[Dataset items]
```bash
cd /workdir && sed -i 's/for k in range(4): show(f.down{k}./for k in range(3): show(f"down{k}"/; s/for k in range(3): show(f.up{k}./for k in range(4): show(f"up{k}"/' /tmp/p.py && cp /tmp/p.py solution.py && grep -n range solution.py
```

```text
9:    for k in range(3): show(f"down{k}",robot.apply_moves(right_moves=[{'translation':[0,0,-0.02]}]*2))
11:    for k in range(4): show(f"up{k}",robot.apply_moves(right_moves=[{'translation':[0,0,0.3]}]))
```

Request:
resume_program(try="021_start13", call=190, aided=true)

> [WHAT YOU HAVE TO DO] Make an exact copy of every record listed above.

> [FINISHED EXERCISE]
```bash
cd /workdir && sed -i 's/for k in range(4): show(f.down{k}./for k in range(3): show(f"down{k}"/; s/for k in range(3): show(f.up{k}./for k in range(4): show(f"up{k}"/' /tmp/p.py && cp /tmp/p.py solution.py && grep -n range solution.py
```

```text
9:    for k in range(3): show(f"down{k}",robot.apply_moves(right_moves=[{'translation':[0,0,-0.02]}]*2))
11:    for k in range(4): show(f"up{k}",robot.apply_moves(right_moves=[{'translation':[0,0,0.3]}]))
```

Request:
resume_program(try="021_start13", call=190, aided=true)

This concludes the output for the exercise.